This phase involves analysing and profiling the potential source systems.
Data analysis (also called Data Discovery) involves:
- Analysing and documenting the data structures (databases, tables, columns, primary keys, foreign keys) - Note there are tools that can automate this activity.
- Identifying data volumes
- Identifying Data Custodians, Data Stewards and Data Owners
- Identifying data standards and data governance approach.
- Identifying the Infrastructure and technologies which the system uses
- Identifying software which used such as COTS solution, Data Management tools and custom software.
- Analysing the data being passed to and from interfacing systems
- Identifying the Source of Truth for data elements
- Identifying peak usage times
- Identifying times when backups and interfaces are run (to identify a window to run regular data extracts and potential access issues during trial migrations and at go-live)
- Identifying any data retention requirements
- Analysing the archiving approach and the location of historical data
- Identifying Potential Data Migration Issues, Risks, Constraints and Dependencies.

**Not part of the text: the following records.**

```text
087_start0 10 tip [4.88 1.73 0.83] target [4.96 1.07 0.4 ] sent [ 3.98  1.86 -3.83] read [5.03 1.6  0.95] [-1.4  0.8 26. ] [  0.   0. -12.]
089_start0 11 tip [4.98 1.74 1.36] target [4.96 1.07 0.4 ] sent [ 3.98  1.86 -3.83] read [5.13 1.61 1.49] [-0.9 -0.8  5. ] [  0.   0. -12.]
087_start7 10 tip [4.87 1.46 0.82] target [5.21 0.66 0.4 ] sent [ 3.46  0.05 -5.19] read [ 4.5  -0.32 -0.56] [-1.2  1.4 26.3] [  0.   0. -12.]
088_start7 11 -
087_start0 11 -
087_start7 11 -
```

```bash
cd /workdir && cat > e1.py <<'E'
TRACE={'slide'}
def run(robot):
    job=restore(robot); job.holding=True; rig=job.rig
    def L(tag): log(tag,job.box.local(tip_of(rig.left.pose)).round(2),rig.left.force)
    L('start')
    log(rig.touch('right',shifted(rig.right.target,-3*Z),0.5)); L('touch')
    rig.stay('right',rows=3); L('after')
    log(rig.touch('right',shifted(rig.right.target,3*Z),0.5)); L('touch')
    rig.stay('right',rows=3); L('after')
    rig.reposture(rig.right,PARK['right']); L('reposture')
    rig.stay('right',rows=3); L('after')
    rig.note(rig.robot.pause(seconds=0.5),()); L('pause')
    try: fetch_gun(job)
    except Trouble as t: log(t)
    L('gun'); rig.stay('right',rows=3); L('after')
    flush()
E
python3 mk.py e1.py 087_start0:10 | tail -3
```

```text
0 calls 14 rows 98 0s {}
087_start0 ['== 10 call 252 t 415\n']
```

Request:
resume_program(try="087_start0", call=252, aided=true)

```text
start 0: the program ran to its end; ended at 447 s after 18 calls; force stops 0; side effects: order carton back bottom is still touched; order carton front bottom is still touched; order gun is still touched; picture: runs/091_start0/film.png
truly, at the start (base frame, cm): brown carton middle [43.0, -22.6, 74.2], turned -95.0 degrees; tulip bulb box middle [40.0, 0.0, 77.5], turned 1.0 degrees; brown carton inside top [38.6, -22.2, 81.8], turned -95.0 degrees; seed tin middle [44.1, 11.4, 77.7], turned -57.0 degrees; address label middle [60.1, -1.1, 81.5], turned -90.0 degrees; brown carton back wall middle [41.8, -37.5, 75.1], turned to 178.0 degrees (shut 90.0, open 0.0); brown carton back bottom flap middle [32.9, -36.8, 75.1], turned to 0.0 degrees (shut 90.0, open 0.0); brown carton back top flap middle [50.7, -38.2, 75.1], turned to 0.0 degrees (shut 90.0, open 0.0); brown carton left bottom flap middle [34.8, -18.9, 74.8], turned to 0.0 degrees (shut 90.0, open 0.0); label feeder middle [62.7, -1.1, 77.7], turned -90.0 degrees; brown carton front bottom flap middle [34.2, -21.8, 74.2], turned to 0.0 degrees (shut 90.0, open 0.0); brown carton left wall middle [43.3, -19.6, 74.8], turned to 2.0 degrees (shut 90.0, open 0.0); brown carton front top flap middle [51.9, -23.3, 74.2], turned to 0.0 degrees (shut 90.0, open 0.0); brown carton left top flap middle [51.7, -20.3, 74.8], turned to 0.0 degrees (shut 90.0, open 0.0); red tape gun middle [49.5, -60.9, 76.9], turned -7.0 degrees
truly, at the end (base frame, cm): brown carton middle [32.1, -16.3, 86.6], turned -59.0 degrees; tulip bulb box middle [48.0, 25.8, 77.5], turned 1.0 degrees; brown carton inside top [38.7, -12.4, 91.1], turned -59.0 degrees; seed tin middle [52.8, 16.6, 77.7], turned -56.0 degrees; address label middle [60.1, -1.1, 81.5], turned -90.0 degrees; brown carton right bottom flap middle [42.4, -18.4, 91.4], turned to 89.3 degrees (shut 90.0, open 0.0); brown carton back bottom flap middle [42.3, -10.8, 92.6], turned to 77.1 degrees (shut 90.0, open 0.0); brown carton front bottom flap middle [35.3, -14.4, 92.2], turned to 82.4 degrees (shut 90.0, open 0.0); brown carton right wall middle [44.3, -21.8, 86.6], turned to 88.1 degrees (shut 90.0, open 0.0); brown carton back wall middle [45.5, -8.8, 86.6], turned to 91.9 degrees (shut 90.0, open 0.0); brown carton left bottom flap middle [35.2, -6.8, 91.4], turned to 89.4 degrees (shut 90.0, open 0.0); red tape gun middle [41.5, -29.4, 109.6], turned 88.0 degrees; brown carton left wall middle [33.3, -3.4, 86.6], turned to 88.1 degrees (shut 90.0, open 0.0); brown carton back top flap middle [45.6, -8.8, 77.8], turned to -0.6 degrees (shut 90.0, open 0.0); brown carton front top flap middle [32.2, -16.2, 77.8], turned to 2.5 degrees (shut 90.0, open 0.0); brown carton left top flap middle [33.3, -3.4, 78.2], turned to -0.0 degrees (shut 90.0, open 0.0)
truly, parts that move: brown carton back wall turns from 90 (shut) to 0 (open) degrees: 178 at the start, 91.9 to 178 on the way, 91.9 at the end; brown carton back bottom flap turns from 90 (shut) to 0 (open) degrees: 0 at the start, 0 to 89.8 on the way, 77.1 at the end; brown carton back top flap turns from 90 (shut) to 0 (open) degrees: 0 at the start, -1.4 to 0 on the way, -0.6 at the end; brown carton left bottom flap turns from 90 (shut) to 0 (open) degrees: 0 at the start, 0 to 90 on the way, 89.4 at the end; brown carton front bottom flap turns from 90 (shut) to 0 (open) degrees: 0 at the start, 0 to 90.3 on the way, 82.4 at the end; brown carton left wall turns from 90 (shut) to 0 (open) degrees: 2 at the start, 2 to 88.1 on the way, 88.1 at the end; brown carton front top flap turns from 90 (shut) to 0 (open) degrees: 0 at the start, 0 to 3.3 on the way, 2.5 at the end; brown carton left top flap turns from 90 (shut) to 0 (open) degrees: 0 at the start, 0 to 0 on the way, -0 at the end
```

Data Profiling (also called Data Quality Analysis) involves analysing the quality of the data by applying the applicable Data Quality Dimensions:
- Non-standard values
- Obsolete Data
- Missing values
A Data Analysis and Data Profiling report should be done for each source system. Generally a single report is done for each source system. Alternately a separate Data Analysis Report and Data Profiling Report can be done for each system. In order to keep the explanation simple separate reports will be assumed.